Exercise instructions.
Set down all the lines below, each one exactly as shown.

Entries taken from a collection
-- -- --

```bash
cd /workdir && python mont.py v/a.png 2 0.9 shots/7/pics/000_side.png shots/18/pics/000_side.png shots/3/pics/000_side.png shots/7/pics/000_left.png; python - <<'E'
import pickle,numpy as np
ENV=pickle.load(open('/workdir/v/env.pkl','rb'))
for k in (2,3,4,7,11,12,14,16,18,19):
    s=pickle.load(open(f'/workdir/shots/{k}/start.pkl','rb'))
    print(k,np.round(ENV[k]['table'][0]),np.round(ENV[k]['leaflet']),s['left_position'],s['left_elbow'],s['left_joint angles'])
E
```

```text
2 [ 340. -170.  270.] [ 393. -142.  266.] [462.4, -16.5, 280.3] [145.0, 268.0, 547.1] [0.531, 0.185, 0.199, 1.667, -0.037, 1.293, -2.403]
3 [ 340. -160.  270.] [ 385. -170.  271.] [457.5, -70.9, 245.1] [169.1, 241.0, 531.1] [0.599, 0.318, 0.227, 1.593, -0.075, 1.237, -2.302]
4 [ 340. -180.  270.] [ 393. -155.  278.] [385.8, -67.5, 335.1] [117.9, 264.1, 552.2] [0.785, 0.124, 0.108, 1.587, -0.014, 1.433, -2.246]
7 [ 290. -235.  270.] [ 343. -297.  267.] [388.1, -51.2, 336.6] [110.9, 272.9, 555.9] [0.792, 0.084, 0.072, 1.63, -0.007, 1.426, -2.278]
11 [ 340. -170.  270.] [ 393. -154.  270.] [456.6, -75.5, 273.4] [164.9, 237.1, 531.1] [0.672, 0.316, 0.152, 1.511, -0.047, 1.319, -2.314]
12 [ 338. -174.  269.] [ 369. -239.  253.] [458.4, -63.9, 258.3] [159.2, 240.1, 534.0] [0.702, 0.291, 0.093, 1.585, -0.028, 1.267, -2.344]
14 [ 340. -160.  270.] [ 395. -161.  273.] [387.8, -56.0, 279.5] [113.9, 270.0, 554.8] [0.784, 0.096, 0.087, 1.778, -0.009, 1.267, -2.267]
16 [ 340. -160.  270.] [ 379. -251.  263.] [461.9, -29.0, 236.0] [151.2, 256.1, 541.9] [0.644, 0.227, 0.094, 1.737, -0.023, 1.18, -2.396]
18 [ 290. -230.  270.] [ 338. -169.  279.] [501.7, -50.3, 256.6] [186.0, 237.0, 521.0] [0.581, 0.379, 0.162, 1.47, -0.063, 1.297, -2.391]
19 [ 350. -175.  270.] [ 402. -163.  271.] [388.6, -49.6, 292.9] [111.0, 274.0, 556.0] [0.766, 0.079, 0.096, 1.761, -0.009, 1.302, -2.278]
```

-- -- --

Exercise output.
```bash
cd /workdir && python mont.py v/a.png 2 0.9 shots/7/pics/000_side.png shots/18/pics/000_side.png shots/3/pics/000_side.png shots/7/pics/000_left.png; python - <<'E'
import pickle,numpy as np
ENV=pickle.load(open('/workdir/v/env.pkl','rb'))
for k in (2,3,4,7,11,12,14,16,18,19):
    s=pickle.load(open(f'/workdir/shots/{k}/start.pkl','rb'))
    print(k,np.round(ENV[k]['table'][0]),np.round(ENV[k]['leaflet']),s['left_position'],s['left_elbow'],s['left_joint angles'])
E
```

```text
2 [ 340. -170.  270.] [ 393. -142.  266.] [462.4, -16.5, 280.3] [145.0, 268.0, 547.1] [0.531, 0.185, 0.199, 1.667, -0.037, 1.293, -2.403]
3 [ 340. -160.  270.] [ 385. -170.  271.] [457.5, -70.9, 245.1] [169.1, 241.0, 531.1] [0.599, 0.318, 0.227, 1.593, -0.075, 1.237, -2.302]
4 [ 340. -180.  270.] [ 393. -155.  278.] [385.8, -67.5, 335.1] [117.9, 264.1, 552.2] [0.785, 0.124, 0.108, 1.587, -0.014, 1.433, -2.246]
7 [ 290. -235.  270.] [ 343. -297.  267.] [388.1, -51.2, 336.6] [110.9, 272.9, 555.9] [0.792, 0.084, 0.072, 1.63, -0.007, 1.426, -2.278]
11 [ 340. -170.  270.] [ 393. -154.  270.] [456.6, -75.5, 273.4] [164.9, 237.1, 531.1] [0.672, 0.316, 0.152, 1.511, -0.047, 1.319, -2.314]
12 [ 338. -174.  269.] [ 369. -239.  253.] [458.4, -63.9, 258.3] [159.2, 240.1, 534.0] [0.702, 0.291, 0.093, 1.585, -0.028, 1.267, -2.344]
14 [ 340. -160.  270.] [ 395. -161.  273.] [387.8, -56.0, 279.5] [113.9, 270.0, 554.8] [0.784, 0.096, 0.087, 1.778, -0.009, 1.267, -2.267]
16 [ 340. -160.  270.] [ 379. -251.  263.] [461.9, -29.0, 236.0] [151.2, 256.1, 541.9] [0.644, 0.227, 0.094, 1.737, -0.023, 1.18, -2.396]
18 [ 290. -230.  270.] [ 338. -169.  279.] [501.7, -50.3, 256.6] [186.0, 237.0, 521.0] [0.581, 0.379, 0.162, 1.47, -0.063, 1.297, -2.391]
19 [ 350. -175.  270.] [ 402. -163.  271.] [388.6, -49.6, 292.9] [111.0, 274.0, 556.0] [0.766, 0.079, 0.096, 1.761, -0.009, 1.302, -2.278]
```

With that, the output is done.